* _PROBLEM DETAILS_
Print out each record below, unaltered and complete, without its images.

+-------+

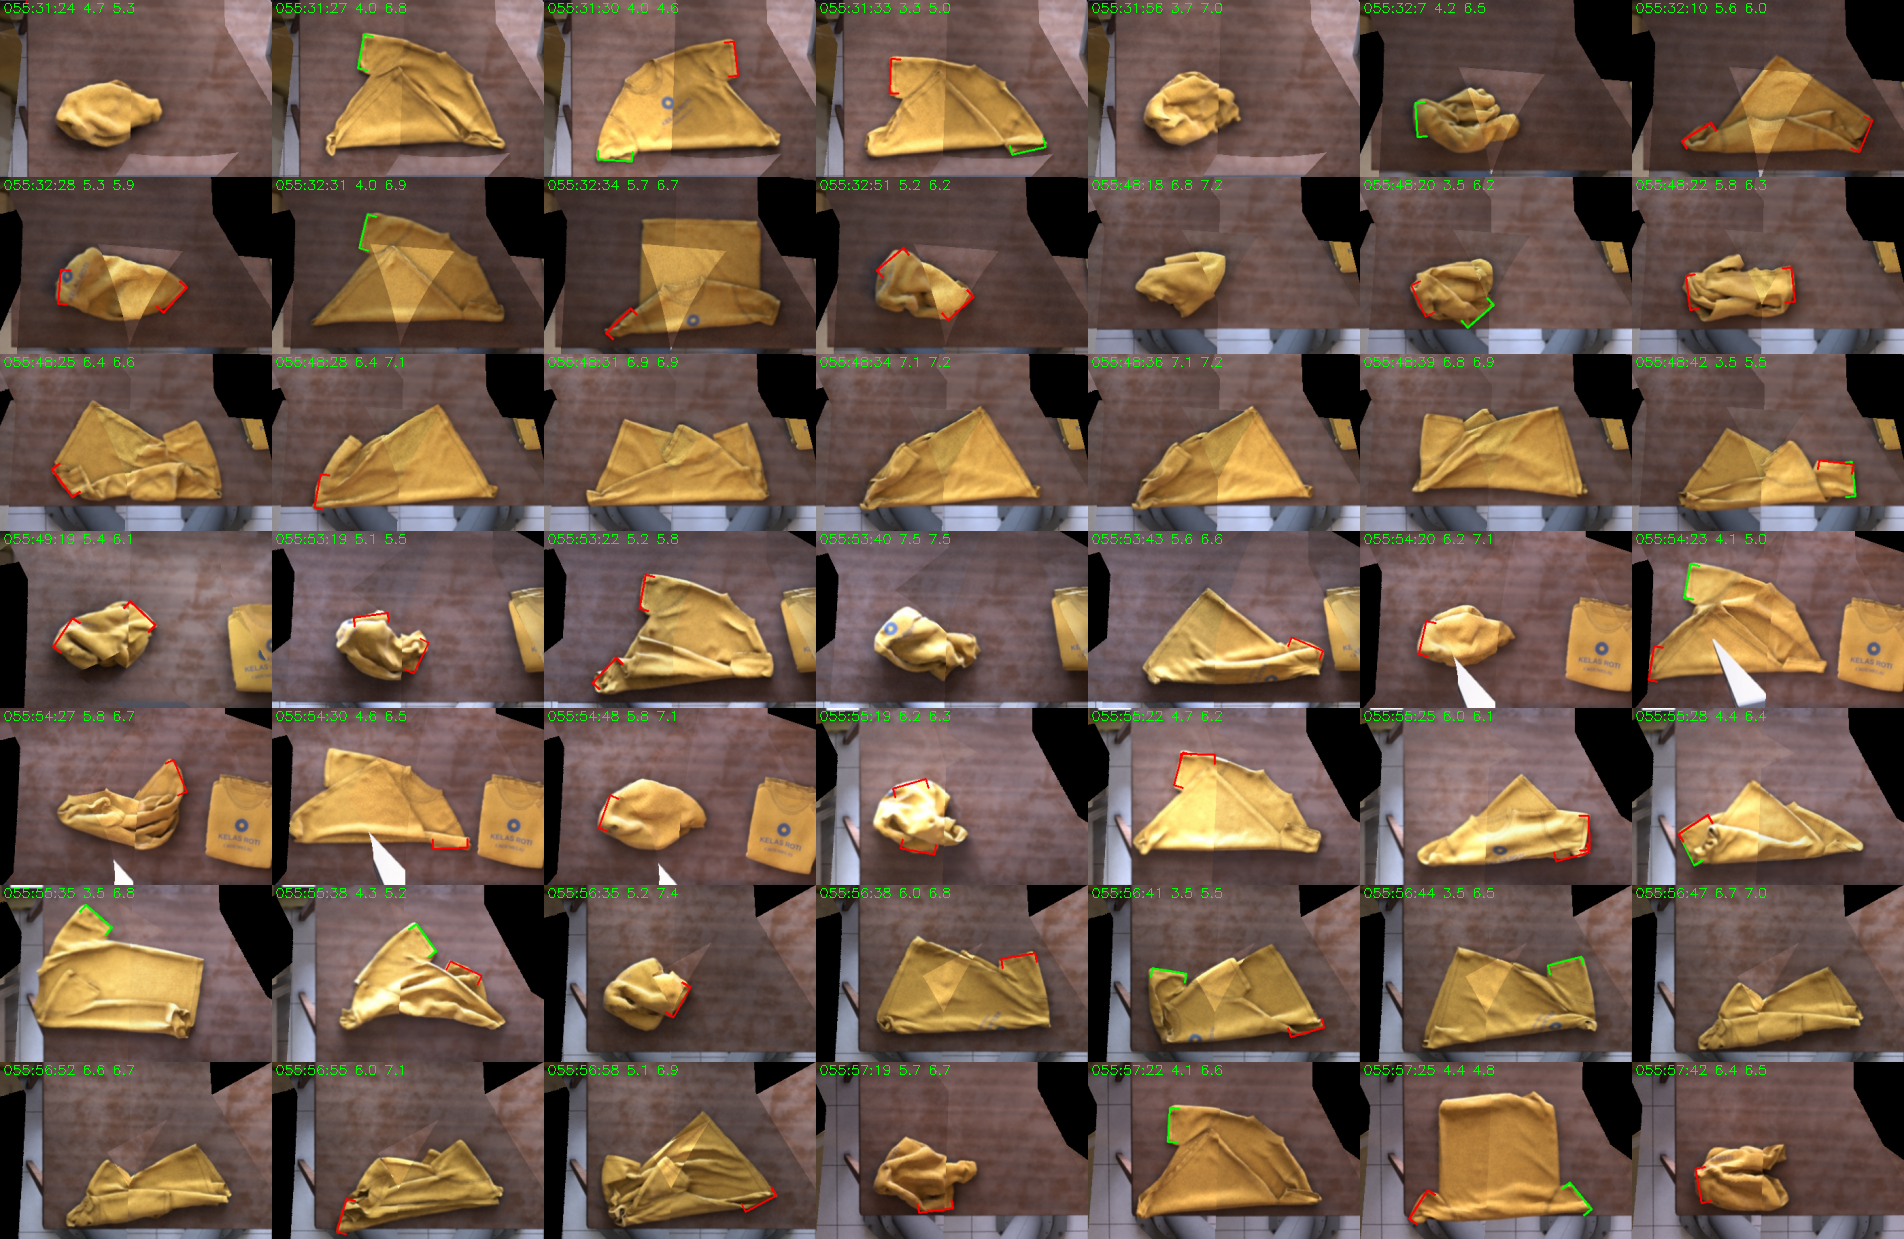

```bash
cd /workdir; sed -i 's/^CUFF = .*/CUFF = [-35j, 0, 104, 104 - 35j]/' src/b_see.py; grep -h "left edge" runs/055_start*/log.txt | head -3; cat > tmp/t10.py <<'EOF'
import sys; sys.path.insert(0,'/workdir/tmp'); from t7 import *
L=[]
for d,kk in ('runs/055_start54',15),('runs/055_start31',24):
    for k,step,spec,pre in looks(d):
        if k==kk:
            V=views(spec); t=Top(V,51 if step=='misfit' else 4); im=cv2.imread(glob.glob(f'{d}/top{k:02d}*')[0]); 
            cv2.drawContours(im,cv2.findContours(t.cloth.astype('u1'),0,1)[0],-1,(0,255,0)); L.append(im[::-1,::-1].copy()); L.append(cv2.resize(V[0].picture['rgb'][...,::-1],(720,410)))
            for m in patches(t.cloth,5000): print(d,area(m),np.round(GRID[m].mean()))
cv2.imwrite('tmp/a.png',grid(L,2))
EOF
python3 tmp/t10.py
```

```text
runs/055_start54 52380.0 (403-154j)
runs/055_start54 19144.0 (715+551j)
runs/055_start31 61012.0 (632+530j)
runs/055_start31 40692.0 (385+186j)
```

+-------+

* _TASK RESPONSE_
```bash
cd /workdir; sed -i 's/^CUFF = .*/CUFF = [-35j, 0, 104, 104 - 35j]/' src/b_see.py; grep -h "left edge" runs/055_start*/log.txt | head -3; cat > tmp/t10.py <<'EOF'
import sys; sys.path.insert(0,'/workdir/tmp'); from t7 import *
L=[]
for d,kk in ('runs/055_start54',15),('runs/055_start31',24):
    for k,step,spec,pre in looks(d):
        if k==kk:
            V=views(spec); t=Top(V,51 if step=='misfit' else 4); im=cv2.imread(glob.glob(f'{d}/top{k:02d}*')[0]); 
            cv2.drawContours(im,cv2.findContours(t.cloth.astype('u1'),0,1)[0],-1,(0,255,0)); L.append(im[::-1,::-1].copy()); L.append(cv2.resize(V[0].picture['rgb'][...,::-1],(720,410)))
            for m in patches(t.cloth,5000): print(d,area(m),np.round(GRID[m].mean()))
cv2.imwrite('tmp/a.png',grid(L,2))
EOF
python3 tmp/t10.py
```

```text
runs/055_start54 52380.0 (403-154j)
runs/055_start54 19144.0 (715+551j)
runs/055_start31 61012.0 (632+530j)
runs/055_start31 40692.0 (385+186j)
```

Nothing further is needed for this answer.